MPC general manager, Steven Lee, said "The AusIndustry grant helps us achieve a significant reduction in our energy and storage costs which will allow us to return more money to our growers. By using energy efficient systems we are helping to drive an environmentally sustainable macadamia industry.
"The upgrade has already started with modifications being made to the existing final stage drying room, where the nuts are dried down in preparation for cracking. This will be followed by the construction of a new energy-efficient drying building with capacity to store and dry 1,500t of macadamia nuts. When complete it will be the largest facility of its type for macadamias in the world.
"Both rooms will be insulated to prevent heat loss and computer controlled to ensure optimized drying without energy wastage.
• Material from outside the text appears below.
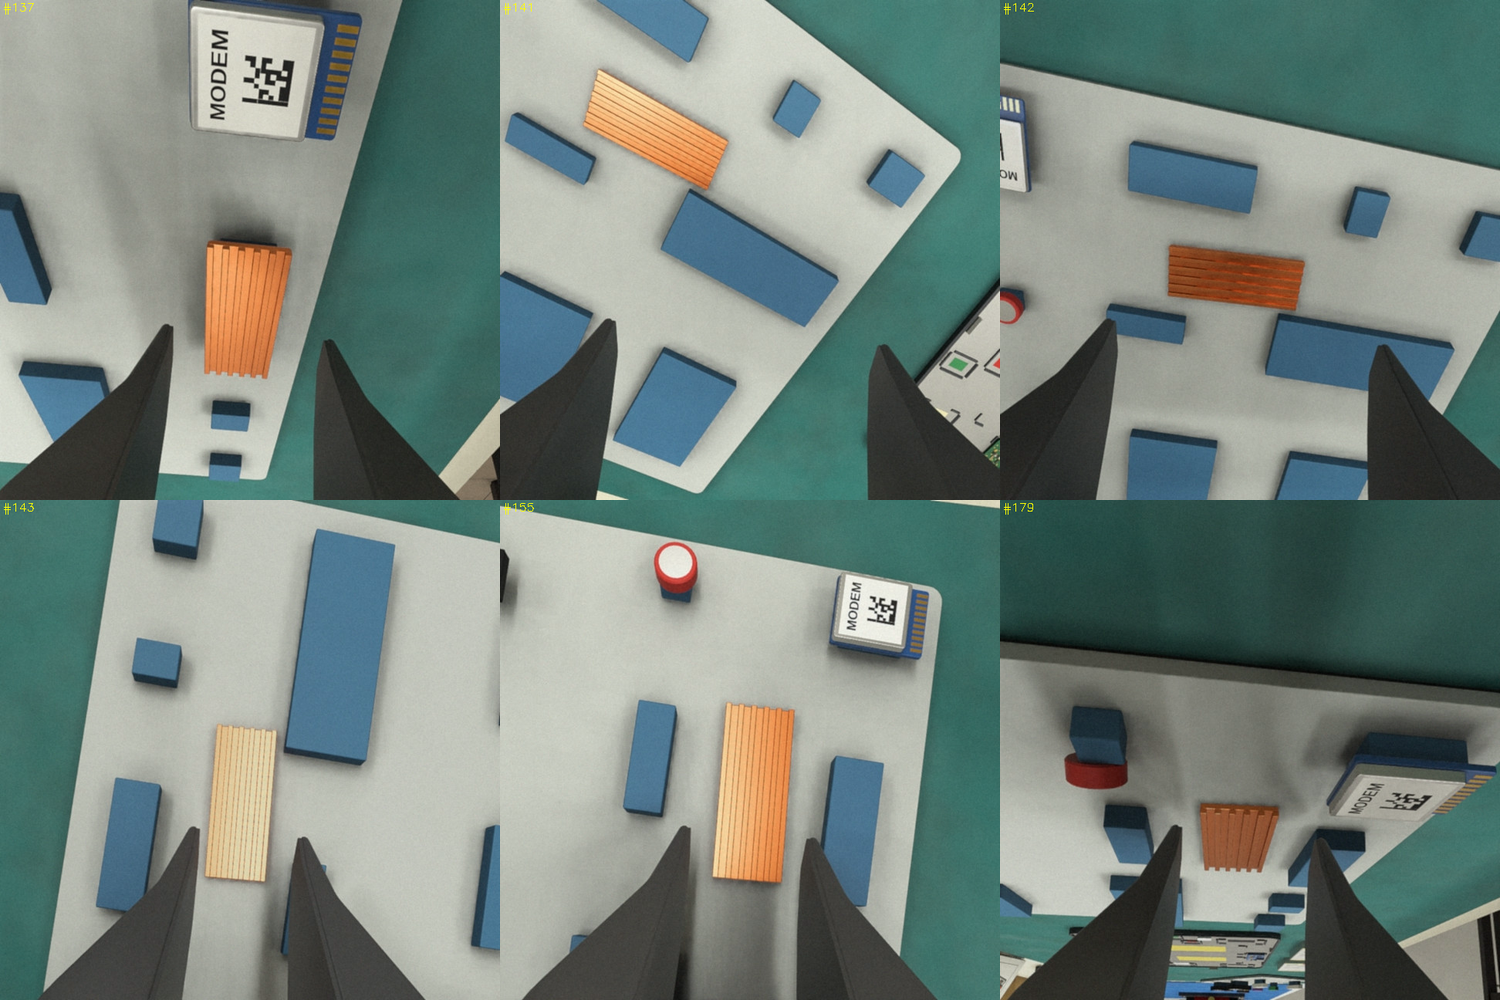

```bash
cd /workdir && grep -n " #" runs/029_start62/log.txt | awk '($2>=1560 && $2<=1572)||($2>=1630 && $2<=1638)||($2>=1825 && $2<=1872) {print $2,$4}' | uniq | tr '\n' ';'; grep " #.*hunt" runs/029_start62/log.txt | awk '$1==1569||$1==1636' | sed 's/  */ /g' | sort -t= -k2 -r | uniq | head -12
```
We will also install a hot water boiler that is fuelled by macadamia shells – a renewable fuel source that will replace the existing LPG system and further reduce MPC’s drying costs," Lee said.
MPC is owned by more than 200 Australian macadamia growers.
Other food manufacturers which have received a grant from the Clean Technology Food and Foundries Investment Program are Teys Meatworks, Robern Menz, Arnott's, Fonterra, De Bortoli and Barrossa Vintner.